[dropcap]I[/dropcap]nstead of backing down, Nike appears to be doubling down on its decision to make Colin Kaepernick a face of its “Just Do It” campaign, as he lends his voice to a TV ad that will play during the NFL’s regular season kick off game.
Though some criticized the decision to make Kaepernick part of Nike’s 30th anniversary celebration of its iconic slogan, Nike will be giving the controversial quarterback prime time exposure when it features him and his voice in a commercial during the Atlanta Falcons face off with the Super Bowl champion Philadelphia Eagles on Thursday.
Nike likely realized that it would take some heat for its decision to put a spotlight on Kaepernick, whose kneeling during the national anthem spurred a movement against police brutality and sparked a conversation about patriotism that roiled the nation.
But the move has also made the Nike brand top of mind, spurred consumers to rally around the company on social media and will likely boost its popularity with younger consumers who want to patronize businesses that take a stand, rather than sit on the sidelines of hot button issues.
“We’re in an era where people are making big statements, there’s no nuance anymore,” says Bob Phibbs, CEO of New York-based consultancy the Retail Doctor. “If they were to pull the ad, it would look bad for the Nike brand and destroy the influencer market they’ve been building . . . Nike knows how to make a big statement and it works to their advantage.”
Indeed, research by YouGov, which tracks the perceptions of brands, found that while 34% of adults in the U.S. have a positive opinion of Kaepernick, 46% of shoppers who’ve bought Nike merchandise in the past three months have a positive view of the former San Francisco 49er.

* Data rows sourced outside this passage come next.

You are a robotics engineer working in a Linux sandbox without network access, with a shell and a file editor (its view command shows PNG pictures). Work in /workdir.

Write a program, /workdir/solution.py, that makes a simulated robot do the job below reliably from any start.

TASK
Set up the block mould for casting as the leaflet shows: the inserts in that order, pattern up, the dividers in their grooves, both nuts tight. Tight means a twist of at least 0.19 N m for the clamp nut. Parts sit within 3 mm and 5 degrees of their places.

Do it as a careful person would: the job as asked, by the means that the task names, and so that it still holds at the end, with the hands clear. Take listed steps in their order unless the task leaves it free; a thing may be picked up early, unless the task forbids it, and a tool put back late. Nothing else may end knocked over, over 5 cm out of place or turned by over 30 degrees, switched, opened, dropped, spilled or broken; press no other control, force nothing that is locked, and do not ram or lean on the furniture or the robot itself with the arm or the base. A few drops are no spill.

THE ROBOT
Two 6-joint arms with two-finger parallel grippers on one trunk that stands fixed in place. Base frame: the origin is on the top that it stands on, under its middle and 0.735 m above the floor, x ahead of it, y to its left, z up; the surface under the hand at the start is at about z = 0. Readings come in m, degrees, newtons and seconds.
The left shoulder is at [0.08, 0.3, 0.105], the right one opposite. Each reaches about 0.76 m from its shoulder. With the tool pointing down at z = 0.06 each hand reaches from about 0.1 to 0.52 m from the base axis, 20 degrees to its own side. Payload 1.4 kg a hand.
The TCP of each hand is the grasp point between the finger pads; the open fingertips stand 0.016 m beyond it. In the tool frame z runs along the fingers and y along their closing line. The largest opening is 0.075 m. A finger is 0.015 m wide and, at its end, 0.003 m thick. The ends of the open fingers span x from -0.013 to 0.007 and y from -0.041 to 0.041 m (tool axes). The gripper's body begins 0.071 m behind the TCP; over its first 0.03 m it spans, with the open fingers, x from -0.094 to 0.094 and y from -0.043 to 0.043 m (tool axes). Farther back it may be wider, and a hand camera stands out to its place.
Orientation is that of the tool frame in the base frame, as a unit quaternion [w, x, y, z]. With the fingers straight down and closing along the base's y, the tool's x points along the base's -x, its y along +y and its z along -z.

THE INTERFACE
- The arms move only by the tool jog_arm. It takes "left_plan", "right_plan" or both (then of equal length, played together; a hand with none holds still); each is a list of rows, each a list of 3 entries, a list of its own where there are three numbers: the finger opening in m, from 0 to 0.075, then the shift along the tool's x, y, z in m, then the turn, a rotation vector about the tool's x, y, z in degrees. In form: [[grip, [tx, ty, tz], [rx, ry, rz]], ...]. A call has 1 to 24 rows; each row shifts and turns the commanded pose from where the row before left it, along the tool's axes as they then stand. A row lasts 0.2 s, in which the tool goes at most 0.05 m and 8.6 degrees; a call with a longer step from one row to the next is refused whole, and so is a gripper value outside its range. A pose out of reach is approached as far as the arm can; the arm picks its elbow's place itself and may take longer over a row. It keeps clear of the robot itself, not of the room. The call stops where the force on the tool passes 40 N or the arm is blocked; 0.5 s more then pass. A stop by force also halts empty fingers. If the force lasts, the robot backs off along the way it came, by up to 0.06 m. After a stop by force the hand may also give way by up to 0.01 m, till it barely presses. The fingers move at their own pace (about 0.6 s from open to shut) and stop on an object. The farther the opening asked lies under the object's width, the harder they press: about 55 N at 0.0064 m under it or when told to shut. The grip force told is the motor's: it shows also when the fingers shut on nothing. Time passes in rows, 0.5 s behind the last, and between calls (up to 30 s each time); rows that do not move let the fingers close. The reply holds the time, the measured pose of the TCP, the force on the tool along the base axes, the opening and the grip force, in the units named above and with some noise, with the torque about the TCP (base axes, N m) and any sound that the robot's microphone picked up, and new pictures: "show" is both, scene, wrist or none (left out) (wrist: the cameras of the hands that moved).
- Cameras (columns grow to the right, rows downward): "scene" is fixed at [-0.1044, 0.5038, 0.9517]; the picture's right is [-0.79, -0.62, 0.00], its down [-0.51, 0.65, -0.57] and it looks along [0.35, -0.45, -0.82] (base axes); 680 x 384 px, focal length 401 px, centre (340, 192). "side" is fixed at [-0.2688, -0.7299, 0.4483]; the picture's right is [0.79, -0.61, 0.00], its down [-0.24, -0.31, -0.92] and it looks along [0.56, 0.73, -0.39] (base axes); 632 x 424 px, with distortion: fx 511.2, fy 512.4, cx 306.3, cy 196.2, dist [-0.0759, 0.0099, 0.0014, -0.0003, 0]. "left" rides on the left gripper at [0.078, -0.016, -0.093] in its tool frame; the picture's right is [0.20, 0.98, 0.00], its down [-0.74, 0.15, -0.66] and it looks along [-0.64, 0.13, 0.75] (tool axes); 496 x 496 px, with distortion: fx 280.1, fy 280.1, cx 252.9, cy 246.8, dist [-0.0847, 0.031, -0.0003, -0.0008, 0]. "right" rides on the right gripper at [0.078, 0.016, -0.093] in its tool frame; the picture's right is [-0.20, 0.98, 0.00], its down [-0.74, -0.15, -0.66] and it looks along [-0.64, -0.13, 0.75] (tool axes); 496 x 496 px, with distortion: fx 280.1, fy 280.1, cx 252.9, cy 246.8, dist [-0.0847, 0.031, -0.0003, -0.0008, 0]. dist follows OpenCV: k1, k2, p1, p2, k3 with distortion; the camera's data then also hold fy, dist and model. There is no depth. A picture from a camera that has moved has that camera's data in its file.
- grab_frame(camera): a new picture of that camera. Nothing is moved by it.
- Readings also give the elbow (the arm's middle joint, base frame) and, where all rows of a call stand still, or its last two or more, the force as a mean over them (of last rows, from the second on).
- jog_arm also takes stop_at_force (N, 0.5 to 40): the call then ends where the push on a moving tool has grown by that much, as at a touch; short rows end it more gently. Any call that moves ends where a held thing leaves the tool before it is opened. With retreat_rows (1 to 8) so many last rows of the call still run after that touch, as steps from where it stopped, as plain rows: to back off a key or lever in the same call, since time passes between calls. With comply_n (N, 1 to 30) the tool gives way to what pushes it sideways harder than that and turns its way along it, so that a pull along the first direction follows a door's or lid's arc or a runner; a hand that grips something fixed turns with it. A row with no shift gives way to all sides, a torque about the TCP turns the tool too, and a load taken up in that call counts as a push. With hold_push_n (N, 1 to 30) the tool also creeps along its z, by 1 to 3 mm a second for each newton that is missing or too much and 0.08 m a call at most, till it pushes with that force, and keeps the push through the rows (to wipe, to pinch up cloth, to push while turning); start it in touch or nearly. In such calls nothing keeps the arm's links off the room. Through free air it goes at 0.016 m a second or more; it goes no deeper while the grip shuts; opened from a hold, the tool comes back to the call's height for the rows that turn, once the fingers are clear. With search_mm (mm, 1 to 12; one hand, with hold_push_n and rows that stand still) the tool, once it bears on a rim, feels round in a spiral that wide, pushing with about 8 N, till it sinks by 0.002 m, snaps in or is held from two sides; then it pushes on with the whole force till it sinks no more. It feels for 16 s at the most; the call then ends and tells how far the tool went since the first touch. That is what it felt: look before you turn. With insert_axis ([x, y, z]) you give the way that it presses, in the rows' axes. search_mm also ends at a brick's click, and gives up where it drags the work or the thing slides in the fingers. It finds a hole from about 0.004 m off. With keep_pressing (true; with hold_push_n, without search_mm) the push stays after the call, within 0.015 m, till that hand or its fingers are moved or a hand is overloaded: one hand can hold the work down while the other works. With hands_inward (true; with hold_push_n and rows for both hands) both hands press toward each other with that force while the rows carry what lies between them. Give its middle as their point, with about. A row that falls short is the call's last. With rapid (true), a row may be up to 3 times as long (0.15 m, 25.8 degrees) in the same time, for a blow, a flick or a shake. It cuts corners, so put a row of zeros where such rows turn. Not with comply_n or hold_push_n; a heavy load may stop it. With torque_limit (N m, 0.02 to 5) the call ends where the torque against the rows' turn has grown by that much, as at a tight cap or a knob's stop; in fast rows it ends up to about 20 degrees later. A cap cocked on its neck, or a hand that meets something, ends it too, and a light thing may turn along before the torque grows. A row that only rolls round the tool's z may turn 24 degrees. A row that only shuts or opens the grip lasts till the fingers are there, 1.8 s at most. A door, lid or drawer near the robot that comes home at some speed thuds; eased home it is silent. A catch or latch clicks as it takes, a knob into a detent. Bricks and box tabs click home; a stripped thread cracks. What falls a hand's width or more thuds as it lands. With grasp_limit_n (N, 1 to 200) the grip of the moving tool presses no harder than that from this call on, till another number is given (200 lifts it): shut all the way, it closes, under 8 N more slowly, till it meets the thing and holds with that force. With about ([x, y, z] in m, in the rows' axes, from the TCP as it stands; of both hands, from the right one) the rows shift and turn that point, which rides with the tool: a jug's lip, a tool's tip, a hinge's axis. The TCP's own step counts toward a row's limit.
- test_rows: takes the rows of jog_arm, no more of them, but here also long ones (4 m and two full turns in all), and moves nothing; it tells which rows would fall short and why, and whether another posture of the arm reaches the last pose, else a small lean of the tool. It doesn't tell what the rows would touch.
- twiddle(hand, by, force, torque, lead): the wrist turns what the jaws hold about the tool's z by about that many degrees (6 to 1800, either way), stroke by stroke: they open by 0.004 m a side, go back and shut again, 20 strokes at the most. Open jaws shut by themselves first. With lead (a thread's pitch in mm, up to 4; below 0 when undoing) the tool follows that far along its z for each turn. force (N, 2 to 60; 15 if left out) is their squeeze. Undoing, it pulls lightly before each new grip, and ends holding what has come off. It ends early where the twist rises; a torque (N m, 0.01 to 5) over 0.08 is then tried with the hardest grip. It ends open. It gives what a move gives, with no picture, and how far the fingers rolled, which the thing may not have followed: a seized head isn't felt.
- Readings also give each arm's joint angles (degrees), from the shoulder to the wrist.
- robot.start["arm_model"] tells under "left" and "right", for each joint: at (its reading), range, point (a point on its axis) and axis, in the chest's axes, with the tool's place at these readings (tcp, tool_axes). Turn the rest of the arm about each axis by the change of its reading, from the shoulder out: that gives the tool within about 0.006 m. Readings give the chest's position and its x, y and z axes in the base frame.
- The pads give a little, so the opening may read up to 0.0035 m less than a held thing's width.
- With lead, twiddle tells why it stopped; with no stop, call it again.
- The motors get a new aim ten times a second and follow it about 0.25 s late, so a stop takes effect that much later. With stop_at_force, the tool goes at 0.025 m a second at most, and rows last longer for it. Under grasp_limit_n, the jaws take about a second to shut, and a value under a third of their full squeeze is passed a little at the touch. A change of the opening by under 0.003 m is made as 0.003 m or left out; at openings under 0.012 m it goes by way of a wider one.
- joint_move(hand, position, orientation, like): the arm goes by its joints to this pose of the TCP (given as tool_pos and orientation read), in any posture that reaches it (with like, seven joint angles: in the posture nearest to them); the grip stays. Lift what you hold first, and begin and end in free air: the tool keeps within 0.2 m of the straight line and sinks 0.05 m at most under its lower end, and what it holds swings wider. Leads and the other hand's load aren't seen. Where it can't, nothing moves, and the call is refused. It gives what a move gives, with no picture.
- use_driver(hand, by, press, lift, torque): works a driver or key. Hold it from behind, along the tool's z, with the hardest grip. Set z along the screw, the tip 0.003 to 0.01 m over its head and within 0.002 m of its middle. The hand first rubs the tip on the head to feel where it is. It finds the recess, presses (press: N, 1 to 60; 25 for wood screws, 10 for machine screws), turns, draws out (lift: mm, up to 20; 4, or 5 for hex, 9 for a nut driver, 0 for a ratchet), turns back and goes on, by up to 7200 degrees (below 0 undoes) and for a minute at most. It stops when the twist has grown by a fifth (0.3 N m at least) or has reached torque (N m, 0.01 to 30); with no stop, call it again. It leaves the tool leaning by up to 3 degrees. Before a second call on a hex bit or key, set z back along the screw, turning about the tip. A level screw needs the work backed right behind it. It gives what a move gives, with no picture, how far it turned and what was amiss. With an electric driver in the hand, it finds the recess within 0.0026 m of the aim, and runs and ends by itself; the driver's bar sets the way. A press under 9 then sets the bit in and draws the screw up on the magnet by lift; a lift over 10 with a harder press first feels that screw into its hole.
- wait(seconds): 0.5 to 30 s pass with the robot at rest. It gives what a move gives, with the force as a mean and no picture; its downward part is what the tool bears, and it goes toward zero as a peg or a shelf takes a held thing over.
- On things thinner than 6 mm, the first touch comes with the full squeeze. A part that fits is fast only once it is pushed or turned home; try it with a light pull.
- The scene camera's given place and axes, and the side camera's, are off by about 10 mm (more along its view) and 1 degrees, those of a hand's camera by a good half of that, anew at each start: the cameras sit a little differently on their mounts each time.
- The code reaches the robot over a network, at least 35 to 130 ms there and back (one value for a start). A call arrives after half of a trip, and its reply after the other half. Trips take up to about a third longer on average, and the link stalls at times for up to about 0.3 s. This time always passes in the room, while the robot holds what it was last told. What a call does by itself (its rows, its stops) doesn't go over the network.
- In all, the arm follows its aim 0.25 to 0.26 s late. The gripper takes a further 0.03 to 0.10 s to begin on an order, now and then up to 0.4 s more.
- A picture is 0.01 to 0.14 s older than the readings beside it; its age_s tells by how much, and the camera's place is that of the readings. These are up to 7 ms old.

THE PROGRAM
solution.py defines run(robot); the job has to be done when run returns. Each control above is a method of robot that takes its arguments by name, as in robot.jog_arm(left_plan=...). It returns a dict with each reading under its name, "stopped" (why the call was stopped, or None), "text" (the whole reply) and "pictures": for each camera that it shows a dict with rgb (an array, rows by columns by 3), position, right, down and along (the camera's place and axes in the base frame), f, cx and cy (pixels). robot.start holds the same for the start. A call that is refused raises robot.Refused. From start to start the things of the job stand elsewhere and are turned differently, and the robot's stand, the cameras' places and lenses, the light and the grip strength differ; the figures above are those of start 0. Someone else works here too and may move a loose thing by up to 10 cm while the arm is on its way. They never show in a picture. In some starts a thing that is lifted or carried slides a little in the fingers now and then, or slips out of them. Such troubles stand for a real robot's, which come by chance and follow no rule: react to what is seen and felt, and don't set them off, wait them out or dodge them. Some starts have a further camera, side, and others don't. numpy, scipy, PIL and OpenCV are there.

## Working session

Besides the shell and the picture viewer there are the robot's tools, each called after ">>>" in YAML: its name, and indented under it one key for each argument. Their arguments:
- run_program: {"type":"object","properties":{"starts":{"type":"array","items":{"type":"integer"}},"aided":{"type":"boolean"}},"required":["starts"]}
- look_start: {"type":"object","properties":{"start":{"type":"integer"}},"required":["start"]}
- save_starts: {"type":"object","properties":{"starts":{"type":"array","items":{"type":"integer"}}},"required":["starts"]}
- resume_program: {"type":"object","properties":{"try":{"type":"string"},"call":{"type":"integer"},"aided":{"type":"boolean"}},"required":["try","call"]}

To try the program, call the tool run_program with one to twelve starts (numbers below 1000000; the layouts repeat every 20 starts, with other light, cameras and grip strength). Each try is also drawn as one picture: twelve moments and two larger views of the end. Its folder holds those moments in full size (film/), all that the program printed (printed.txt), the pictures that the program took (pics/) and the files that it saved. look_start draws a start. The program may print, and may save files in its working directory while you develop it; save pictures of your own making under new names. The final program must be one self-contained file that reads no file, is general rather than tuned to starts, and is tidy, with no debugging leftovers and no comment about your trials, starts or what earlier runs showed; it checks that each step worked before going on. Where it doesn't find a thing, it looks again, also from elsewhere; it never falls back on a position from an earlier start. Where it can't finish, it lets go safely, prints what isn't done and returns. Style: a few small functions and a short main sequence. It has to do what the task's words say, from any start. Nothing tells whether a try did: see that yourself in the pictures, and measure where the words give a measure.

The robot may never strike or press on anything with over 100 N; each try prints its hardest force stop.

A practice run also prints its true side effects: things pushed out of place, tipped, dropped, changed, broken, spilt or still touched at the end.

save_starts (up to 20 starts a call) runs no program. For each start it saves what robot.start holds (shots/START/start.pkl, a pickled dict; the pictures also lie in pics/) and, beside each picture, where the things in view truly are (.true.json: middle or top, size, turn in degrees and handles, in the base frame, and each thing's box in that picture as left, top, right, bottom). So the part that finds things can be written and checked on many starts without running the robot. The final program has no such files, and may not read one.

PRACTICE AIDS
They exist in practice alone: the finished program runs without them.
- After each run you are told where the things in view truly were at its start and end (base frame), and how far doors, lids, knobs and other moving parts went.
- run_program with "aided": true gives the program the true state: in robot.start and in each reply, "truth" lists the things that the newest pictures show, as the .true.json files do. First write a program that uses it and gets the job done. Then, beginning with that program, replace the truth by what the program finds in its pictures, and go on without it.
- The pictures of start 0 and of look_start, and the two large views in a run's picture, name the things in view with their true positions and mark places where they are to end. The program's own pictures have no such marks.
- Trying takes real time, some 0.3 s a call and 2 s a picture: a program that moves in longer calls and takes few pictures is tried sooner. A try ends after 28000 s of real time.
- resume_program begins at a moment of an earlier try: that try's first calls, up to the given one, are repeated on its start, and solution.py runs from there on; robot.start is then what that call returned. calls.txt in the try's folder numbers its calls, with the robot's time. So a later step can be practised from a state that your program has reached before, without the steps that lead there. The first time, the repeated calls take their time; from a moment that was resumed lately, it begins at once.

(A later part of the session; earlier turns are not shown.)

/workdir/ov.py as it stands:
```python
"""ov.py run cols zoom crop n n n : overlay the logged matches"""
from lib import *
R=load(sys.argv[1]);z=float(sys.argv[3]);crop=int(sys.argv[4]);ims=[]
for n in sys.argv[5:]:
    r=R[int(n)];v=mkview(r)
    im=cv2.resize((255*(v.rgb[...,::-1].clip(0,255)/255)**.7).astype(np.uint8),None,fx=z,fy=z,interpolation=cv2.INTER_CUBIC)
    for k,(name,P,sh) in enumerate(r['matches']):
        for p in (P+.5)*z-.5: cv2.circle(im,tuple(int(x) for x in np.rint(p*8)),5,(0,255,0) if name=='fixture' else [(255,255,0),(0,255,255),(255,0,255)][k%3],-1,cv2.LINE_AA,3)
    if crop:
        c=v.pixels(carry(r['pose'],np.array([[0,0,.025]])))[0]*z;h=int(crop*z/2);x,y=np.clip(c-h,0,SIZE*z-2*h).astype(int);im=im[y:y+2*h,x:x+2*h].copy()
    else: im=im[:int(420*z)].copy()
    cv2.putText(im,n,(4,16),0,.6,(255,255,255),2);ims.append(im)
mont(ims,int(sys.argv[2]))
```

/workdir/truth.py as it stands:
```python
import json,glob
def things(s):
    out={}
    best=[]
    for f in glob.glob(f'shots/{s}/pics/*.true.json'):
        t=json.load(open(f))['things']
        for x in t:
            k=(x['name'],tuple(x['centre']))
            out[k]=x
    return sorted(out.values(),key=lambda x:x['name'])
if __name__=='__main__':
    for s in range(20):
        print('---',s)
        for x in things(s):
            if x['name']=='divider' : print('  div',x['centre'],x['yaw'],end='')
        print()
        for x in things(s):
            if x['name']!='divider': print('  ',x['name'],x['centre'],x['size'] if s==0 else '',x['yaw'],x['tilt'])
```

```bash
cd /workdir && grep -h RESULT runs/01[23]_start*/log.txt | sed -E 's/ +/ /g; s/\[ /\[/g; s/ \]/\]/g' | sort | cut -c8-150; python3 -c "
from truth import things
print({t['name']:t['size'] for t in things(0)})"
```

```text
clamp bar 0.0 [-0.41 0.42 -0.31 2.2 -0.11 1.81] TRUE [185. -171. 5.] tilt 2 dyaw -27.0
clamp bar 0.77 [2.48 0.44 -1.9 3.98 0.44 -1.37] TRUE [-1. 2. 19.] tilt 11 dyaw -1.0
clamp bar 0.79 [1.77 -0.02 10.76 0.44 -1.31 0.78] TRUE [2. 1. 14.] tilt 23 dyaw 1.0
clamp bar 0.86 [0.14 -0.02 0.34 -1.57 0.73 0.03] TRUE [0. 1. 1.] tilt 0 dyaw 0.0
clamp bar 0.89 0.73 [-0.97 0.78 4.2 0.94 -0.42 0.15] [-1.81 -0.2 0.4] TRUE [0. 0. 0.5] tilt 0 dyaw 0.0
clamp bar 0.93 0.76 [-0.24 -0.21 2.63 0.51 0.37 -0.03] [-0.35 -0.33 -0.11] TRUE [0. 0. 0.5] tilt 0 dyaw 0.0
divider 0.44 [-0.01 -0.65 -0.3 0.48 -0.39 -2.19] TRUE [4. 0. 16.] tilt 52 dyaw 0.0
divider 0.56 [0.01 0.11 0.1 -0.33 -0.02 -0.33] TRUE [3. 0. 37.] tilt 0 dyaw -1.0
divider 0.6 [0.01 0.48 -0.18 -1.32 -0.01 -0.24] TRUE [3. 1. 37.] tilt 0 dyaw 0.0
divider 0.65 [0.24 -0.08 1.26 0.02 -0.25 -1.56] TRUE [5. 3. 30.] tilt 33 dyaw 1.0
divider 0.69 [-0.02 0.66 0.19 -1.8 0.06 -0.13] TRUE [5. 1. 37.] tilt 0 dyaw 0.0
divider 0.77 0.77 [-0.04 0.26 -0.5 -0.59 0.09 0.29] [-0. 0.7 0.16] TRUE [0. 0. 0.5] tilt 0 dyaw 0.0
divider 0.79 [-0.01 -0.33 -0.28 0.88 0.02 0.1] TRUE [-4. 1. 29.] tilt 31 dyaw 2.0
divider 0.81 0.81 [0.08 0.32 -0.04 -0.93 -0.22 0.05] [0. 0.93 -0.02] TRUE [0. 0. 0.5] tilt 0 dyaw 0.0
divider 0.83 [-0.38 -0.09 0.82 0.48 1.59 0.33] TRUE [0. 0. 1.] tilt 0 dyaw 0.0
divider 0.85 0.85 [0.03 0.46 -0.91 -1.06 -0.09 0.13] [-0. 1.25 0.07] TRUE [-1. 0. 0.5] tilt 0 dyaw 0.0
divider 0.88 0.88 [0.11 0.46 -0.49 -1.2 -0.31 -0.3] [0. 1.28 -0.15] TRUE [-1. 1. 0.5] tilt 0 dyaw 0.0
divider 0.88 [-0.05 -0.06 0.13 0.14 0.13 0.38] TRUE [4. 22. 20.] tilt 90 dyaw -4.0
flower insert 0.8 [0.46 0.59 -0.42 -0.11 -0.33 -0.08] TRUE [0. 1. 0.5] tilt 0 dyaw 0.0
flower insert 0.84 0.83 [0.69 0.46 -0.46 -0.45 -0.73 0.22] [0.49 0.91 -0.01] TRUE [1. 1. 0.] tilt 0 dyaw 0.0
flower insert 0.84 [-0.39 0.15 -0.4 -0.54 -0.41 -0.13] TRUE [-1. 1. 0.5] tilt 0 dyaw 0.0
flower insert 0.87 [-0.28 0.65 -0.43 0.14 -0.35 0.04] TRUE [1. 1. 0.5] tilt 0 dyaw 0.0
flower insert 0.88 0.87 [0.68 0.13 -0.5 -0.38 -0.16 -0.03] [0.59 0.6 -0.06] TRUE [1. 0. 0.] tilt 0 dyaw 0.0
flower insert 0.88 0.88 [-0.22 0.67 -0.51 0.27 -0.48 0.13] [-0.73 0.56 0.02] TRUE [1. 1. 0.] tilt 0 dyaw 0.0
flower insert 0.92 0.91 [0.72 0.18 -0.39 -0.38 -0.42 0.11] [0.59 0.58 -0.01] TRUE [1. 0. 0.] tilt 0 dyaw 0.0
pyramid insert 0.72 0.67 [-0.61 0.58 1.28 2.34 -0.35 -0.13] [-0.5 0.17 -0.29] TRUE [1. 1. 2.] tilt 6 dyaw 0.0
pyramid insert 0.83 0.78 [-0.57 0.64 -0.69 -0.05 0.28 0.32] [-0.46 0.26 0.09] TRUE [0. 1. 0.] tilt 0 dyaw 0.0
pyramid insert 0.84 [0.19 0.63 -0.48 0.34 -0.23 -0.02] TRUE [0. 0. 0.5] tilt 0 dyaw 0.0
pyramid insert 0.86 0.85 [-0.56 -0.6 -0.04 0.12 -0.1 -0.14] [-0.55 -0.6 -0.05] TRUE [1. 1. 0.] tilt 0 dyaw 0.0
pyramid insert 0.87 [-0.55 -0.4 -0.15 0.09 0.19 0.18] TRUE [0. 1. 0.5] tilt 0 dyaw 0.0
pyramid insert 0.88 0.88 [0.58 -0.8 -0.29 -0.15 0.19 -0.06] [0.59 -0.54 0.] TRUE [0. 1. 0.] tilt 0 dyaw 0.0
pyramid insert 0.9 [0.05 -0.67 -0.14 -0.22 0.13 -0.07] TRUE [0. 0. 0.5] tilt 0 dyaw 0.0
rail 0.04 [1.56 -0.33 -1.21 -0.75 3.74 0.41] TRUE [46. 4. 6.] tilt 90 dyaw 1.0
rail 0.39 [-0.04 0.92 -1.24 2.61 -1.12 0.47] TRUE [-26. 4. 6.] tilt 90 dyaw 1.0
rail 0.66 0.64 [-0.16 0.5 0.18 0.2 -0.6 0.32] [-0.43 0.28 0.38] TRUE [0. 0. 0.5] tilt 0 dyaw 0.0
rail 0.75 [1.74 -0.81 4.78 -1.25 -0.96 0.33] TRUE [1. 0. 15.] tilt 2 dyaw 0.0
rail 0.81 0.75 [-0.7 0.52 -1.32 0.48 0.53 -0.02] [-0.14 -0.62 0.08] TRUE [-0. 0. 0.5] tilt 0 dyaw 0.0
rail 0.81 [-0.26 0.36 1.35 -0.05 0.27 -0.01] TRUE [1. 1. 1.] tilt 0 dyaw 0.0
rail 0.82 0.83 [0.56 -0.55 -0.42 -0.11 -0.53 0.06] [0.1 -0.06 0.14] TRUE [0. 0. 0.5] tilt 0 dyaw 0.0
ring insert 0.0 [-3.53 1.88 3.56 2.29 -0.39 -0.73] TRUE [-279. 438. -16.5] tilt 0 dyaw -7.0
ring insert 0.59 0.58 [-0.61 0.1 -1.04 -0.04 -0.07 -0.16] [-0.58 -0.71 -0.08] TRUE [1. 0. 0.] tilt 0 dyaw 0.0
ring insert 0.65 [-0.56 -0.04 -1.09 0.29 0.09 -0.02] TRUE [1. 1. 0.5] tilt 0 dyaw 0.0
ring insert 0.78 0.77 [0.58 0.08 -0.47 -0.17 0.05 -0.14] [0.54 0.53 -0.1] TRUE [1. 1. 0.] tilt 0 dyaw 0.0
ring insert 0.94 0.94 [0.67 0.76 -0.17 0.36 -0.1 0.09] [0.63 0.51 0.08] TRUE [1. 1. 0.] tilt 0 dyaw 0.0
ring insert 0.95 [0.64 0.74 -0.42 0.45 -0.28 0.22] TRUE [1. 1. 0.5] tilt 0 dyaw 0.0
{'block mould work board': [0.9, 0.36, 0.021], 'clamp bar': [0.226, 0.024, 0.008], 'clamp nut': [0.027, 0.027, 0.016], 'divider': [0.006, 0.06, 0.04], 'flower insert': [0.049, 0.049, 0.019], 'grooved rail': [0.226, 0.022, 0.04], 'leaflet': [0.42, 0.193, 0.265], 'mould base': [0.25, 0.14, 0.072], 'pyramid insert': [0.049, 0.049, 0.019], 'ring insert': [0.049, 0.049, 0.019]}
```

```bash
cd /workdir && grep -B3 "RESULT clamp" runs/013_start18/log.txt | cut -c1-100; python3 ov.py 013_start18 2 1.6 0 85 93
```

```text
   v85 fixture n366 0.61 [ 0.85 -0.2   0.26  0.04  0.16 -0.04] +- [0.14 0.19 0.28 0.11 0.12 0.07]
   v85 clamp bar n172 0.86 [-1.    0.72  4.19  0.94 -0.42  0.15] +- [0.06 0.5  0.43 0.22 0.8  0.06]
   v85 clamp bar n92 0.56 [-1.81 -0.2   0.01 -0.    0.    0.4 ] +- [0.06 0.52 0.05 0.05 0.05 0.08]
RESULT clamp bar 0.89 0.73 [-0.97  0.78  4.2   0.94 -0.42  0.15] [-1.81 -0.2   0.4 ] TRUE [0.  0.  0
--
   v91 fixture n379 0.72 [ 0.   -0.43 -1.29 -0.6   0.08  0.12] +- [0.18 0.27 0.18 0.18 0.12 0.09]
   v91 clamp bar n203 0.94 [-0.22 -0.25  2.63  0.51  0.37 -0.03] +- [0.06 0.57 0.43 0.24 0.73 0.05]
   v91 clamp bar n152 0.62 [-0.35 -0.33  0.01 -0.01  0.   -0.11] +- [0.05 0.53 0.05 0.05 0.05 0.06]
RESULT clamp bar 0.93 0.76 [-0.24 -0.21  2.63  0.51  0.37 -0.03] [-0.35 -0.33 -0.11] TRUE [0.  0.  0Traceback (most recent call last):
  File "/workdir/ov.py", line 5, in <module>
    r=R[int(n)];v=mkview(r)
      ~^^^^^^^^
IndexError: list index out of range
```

Nike’s customer base also appreciates activism. YouGov found that 78 percent of Nike shoppers said they like businesses to have a moral message as compared to 68 percent of the general public. Meanwhile 65 percent of the sneaker giant’s customers say they like it when brands are willing to dive into social issues, as compared to 45 percent of the U.S. that feels the same.
“They really do believe and understand their brand,” Rick Milenthal, CEO of the marketing firm The Shipyard said about Nike, “and they want to express the brand in a way that’s relevant to what’s going on today both in the news and the marketplace. . . You can’t really fake authenticity.”
The two-minute ad, dubbed “Dream Crazy,” is airing all week during sporting events, including the U.S. Open, Major League baseball games, and the NFL’s regular season opener on NBC Thursday, says Nike spokeswoman Sandra Carreon-John.
It features a voice over by Kaepernick, who appears along with various other athletes, such as LeBron James, Serena Williams and Shaquill Griffin, a former University of Central Florida linebacker with one hand who made the Seattle Seahawks’ roster last weekend.
“If people say your dreams are crazy, if they laugh at what you think you can do, good,” Kaepernick says at the beginning of the commercial. “Stay that way because what non-believers fail to understand is that calling a dream crazy is not an insult, it’s a compliment.”
Making the most of the connection with Kaepernick – who has not had an NFL home since 2016, and who has filed a complaint accusing the league’s owners of uniting to deny him employment – may also be part of Nike’s calculus, Milenthal says.
“Colin is not a long term play. He is not a Hall of Famer, not a first-tier athlete like (Michael) Jordan and (Tiger) Woods. His relevance is now,” Milenthal says. “So, absolutely, Nike should double down now on this ad while it matters . . . I think it is the right move.”